ProPublica showcased legal dilemmas that Mitchell has long worked to address: the obstacles that families face when they pass down property without a will. This land, often handed down over generations, is referred to as “heirs’ property,” a form of ownership in which descendants inherit an interest, like holding stock in a company. Their ownership is vulnerable to laws and loopholes that allow speculators and developers to acquire their property from under them, often at below-market rates. It’s estimated that more than a third of Southern Black-owned land is heirs’ property.
Mitchell was the principal drafter of the Uniform Partition of Heirs Property Act, which aims to protect families with heirs’ property from losing land in predatory or involuntary partition actions. In North Carolina, where the bill has not passed, ProPublica reported on cases in which corporations had bought shares of heirs’ property and then forced sales through the courts against the wishes of the families. The legislation Mitchell helped draft gives families the first option to buy the land if a court orders an auction, among other protections. Since 2010, the Uniform Partition of Heirs Property Act has been enacted into law in 17 states and been introduced in several more.

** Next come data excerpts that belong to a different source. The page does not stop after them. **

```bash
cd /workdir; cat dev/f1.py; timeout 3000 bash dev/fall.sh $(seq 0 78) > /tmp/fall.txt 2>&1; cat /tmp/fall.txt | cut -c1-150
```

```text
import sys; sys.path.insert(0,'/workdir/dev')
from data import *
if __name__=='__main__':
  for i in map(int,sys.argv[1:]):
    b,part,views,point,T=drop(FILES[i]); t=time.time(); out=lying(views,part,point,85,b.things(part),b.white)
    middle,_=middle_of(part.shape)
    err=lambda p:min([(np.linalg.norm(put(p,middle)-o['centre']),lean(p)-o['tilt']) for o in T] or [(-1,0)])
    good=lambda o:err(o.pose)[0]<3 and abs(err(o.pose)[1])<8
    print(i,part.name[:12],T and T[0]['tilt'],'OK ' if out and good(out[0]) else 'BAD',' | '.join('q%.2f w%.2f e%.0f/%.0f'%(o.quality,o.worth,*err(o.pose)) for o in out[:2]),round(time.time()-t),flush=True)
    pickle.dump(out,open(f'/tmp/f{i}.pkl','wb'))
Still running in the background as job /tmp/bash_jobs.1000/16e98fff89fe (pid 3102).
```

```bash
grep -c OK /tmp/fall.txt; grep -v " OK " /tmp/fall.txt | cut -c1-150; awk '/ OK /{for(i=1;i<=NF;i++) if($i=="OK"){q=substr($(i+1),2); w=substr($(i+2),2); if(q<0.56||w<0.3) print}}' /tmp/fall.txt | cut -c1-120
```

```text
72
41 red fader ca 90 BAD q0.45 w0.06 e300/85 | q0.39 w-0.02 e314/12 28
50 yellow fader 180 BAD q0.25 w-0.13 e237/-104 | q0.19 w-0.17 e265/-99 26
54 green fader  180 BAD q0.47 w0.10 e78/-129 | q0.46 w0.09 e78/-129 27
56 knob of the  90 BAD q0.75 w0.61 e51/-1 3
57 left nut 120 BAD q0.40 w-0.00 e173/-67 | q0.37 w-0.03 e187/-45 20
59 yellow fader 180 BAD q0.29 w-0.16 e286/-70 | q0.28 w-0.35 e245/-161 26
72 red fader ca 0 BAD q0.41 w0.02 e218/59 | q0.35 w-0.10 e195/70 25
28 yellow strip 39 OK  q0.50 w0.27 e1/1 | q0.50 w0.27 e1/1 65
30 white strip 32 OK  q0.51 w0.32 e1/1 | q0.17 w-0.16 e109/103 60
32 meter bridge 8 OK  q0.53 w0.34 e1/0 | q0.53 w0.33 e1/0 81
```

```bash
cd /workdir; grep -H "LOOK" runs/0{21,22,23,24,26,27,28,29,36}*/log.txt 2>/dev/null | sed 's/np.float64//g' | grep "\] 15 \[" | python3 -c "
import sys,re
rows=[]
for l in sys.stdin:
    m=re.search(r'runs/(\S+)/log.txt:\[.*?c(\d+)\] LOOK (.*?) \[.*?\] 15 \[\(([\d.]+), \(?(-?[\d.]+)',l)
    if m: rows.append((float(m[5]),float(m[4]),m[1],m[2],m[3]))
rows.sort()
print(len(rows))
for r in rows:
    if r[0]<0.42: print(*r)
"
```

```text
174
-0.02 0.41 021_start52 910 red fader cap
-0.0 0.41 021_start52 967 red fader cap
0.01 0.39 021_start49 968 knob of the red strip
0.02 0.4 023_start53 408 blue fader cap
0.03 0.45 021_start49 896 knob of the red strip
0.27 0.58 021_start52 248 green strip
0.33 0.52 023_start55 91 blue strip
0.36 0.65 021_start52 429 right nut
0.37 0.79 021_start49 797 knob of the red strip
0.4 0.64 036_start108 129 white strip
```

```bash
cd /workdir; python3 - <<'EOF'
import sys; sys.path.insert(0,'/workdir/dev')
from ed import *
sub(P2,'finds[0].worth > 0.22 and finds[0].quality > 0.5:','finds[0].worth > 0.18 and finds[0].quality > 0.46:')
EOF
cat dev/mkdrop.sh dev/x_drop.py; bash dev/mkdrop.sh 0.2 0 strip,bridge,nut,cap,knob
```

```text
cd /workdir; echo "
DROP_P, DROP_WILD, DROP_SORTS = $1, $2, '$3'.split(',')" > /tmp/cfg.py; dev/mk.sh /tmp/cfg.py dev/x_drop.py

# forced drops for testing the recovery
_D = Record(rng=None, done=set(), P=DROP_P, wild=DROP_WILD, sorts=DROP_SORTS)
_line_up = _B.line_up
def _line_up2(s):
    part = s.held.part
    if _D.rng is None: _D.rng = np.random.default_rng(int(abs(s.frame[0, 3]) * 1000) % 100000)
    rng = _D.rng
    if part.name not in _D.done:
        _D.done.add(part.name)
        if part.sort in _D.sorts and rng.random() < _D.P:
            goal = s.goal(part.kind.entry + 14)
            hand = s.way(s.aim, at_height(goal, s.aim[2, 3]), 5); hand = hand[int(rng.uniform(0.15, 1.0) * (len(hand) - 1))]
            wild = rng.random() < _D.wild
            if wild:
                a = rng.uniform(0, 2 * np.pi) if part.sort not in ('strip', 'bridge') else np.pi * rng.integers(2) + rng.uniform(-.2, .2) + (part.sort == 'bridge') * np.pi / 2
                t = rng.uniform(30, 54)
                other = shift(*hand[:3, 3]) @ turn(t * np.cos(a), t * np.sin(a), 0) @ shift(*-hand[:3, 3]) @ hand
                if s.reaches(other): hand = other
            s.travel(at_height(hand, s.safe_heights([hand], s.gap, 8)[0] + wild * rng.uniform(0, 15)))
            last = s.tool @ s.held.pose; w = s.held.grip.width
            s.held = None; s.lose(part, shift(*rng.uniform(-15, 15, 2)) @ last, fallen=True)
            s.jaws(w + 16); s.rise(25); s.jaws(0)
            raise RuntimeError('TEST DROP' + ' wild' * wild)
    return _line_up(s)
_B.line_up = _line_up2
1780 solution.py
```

“I’d stumbled across this area of law that had been understudied, undertheorized and where people had given into hopelessness,” Mitchell said, referring to when he began work on this issue 20 years ago. But with the MacArthur grant, he explained, comes recognition of the impact of his work and an ability to expand on what he’s accomplished with partition law. He hopes now to look at other legal threats for underprivileged property owners, like tax sales and adverse possession. “We can take this to scale. We can do something that would have seemed crazy to even voice not that long ago.”
Jennie Stephens, the CEO of the Center for Heirs Property Preservation, believes that Mitchell’s work, and this award, will bring benefits to heirs’ property owners. “The legacy of Professor Mitchell’s research and its impact for these mostly minority, historically underserved landowners are a game-changer for generations to come,” she said. “Low-income people can obtain ‘clear’ marketable title to their land so that their land can begin to work for them and build generational wealth.”
The center, which helps protect heirs’ property, received more than $200,000 in donations in response to the ProPublica story. That funding pays lawyers to consult families on clearing title and covers clinics to help landowners write wills.
Sen. Doug Jones, a Democrat from Alabama, cited the story before the U.S. Senate passed an amendment last year to help heirs’ property owners clear titles. It included $5 million for a relending program to assist families resolving ownership issues.